Cette conférence offre un panorama complet des avancées récentes dans le domaine des ondes de choc et de la lithotripsie intravasculaire (IVL) pour le traitement des calcifications en cardiologie interventionnelle. Benjamin Honton détaille d’abord les progrès technologiques majeurs, notamment avec le lancement en Europe du cathéter C2 aéro, une version optimisée du cathéter C2+ qui apporte une meilleure délivrance des impulsions grâce à un design plus fin et un ajustement des paramètres du ballon. Ces innovations permettent une application plus précise et efficace de la lithotripsie, ainsi qu’une réduction du temps de traitement entre les séquences, améliorant ainsi la fluidité de la procédure. Par ailleurs, l’émergence de technologies concurrentes telles que le système sismique de Boston, qui utilise une énergie laser pour générer des ondes acoustiques, illustre la dynamique croissante de ce secteur.
Sur le plan scientifique, la présentation met en lumière plusieurs études cliniques d’envergure qui confirment la sécurité et l’efficacité de l’IVL. Le registre France-Élysée, qui regroupe désormais 1 000 patients, montre des taux très faibles de complications graves, avec une mortalité à 12 mois autour de 2,6 % et un taux réduit d'événements indésirables majeurs liés à la sténose. Ces travaux mettent également en évidence l’importance de l’expérience opératoire, qui optimise le succès de la procédure et diminue l’utilisation de produits de contraste. En parallèle, l’étude PowerCAD met en exergue la complexité des calcifications chez les patientes, avec un pronostic plus réservé, soulignant la nécessité d’une prise en charge adaptée à cette sous-population souvent à haut risque.

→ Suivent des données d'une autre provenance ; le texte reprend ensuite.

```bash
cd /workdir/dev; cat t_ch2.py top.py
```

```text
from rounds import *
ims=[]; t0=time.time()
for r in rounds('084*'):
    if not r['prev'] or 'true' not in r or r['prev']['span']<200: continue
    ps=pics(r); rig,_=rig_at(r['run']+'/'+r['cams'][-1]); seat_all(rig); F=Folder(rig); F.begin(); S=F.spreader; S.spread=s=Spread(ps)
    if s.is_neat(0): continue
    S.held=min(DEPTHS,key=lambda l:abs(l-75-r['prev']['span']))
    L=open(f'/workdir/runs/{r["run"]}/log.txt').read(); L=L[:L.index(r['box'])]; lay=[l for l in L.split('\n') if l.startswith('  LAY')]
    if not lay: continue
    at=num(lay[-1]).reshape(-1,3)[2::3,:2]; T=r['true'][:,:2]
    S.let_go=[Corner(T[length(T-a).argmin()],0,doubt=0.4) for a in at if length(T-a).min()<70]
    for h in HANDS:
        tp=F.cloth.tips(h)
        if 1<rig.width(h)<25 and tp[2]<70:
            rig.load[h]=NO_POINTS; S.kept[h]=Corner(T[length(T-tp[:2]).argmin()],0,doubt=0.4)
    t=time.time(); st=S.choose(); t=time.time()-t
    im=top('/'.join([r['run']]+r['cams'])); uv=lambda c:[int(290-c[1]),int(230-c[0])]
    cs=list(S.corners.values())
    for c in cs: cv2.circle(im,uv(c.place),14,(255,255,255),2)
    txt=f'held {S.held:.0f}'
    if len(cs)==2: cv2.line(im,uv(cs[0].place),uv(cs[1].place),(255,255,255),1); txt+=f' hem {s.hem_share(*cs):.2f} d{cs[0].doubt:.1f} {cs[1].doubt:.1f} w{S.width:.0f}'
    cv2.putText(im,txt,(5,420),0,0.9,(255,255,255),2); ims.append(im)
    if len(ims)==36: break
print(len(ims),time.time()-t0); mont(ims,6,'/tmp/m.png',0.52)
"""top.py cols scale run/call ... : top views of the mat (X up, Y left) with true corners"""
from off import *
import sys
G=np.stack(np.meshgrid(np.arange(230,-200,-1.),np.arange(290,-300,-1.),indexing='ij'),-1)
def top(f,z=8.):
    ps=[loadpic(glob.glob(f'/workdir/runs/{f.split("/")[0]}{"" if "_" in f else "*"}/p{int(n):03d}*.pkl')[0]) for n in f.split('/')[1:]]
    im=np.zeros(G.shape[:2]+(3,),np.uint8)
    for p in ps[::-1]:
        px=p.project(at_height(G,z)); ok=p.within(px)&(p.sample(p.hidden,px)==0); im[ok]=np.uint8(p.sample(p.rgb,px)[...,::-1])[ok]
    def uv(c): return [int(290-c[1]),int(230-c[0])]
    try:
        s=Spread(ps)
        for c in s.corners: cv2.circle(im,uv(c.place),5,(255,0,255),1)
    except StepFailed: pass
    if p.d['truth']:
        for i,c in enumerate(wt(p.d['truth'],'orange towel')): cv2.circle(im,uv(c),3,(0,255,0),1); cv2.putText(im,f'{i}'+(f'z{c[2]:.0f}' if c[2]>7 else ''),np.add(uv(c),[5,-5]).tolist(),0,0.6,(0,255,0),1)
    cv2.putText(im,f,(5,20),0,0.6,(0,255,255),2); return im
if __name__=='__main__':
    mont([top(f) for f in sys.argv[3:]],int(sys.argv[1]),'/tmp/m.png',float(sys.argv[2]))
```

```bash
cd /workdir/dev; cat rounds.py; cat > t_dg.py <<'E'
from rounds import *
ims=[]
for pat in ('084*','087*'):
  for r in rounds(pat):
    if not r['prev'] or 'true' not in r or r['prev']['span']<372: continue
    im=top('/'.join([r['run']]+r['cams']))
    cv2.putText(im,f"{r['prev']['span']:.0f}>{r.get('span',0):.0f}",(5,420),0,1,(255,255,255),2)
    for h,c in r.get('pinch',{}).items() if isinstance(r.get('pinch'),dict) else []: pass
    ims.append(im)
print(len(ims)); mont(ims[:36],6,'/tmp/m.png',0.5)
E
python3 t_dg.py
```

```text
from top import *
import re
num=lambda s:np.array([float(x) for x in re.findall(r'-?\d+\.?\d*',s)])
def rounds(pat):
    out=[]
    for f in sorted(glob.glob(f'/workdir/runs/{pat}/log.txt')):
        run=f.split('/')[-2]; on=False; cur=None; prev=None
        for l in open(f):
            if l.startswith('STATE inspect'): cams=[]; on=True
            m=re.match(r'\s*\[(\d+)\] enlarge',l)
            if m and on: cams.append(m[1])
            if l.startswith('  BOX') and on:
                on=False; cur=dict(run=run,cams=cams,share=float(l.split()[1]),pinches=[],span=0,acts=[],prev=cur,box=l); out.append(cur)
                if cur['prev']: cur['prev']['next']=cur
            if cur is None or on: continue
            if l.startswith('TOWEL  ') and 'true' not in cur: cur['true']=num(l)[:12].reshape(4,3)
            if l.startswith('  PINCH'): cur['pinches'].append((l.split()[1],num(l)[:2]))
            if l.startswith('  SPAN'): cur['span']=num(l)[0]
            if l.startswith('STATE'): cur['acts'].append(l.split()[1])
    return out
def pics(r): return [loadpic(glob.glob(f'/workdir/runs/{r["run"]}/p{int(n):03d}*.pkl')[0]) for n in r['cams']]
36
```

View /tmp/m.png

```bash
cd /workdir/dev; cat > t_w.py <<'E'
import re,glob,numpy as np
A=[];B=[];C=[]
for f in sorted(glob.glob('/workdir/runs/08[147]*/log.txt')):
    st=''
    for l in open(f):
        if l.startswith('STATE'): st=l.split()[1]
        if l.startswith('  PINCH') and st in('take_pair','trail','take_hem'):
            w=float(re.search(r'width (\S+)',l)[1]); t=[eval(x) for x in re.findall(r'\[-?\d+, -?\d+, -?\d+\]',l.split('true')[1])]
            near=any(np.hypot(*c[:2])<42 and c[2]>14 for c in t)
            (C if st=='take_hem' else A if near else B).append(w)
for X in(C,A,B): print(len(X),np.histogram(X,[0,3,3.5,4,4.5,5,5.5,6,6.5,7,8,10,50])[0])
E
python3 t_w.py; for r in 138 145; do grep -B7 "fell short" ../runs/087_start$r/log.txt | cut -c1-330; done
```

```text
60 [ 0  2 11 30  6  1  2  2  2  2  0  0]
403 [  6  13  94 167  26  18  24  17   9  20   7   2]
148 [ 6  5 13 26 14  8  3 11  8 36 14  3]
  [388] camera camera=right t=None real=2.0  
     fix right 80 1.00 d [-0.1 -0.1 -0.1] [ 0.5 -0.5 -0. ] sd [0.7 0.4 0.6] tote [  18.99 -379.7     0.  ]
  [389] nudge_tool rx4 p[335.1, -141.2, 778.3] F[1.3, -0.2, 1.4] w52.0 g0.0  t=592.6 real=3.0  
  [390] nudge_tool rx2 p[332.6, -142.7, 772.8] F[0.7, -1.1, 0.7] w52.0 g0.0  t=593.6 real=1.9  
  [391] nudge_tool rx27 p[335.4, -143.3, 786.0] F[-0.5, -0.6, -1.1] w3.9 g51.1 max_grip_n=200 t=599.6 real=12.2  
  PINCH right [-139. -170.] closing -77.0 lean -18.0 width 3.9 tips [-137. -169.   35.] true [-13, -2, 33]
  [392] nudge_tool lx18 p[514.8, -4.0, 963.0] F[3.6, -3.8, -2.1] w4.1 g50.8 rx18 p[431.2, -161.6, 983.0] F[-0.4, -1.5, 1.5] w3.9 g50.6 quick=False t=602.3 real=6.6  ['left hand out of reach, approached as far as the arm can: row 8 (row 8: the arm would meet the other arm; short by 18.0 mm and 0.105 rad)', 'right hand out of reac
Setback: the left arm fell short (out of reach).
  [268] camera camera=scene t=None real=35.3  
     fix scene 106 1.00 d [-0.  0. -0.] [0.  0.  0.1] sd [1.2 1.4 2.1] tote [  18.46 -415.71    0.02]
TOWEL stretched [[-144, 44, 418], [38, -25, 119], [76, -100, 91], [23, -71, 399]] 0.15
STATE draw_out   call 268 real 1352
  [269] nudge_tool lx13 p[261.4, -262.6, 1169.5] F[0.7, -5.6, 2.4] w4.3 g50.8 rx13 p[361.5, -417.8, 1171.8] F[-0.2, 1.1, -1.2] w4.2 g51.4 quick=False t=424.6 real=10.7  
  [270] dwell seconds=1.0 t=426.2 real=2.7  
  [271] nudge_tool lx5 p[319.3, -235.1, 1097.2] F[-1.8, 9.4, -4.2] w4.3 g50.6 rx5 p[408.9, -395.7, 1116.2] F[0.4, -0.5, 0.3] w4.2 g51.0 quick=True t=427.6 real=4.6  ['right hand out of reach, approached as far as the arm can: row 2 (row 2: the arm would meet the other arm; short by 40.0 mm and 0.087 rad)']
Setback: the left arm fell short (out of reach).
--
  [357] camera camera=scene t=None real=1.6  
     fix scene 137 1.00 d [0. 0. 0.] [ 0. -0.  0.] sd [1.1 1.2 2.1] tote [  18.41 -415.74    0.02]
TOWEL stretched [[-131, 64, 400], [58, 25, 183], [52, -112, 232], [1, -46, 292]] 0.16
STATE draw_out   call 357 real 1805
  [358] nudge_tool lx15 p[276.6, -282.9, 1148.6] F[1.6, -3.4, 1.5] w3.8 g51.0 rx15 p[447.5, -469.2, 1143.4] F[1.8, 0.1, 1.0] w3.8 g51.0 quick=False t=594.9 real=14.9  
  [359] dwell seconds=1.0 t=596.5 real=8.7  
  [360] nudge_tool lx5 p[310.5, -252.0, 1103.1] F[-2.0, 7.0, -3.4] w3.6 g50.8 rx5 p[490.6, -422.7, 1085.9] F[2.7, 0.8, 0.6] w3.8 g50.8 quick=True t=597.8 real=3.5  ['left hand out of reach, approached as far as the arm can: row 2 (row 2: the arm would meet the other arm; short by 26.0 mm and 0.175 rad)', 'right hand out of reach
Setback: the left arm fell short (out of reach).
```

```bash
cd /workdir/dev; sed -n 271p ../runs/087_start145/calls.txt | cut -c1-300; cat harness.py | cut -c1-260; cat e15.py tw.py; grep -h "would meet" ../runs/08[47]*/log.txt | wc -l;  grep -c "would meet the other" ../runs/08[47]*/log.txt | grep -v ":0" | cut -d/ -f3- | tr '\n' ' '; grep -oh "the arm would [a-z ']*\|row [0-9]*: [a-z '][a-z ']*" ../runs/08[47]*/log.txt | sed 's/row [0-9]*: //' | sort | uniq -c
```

Une autre contribution clé est l’étude randomisée ICAR, qui compare la lithotripsie intravasculaire à la rotablator dans des lésions calcifiées accessibles aux deux techniques. Les résultats montrent une équivalence en termes de qualité de la préparation de la lésion et de résultats cliniques à un an, tout en révélant des différences en termes de facilité d’utilisation et d’exposition au rayonnement, apportant ainsi des éléments concrets pour guider la stratégie interventionnelle. Enfin, l’étude Fracture, réalisée avec le système sismique, confirme la faisabilité, la sécurité et l’efficacité de cette technologie émergente, notamment par la démonstration fréquente de fractures visibles en imagerie OCT, un biomarqueur important de la réussite mécanique du traitement des calcifications.
En conclusion, cette intervention met en évidence que l’IVL s’impose désormais comme une véritable innovation dans le traitement endovasculaire des lésions calcifiées, adoptée largement par la communauté interventionnelle grâce à ses résultats rassurants et son faible taux de complications. Néanmoins, de nouveaux acteurs technologiques et des études randomisées plus approfondies continuent d’enrichir ce champ thérapeutique, promettant un avenir encore plus sûr et efficace pour la prise en charge des patients porteurs de calcifications vasculaires.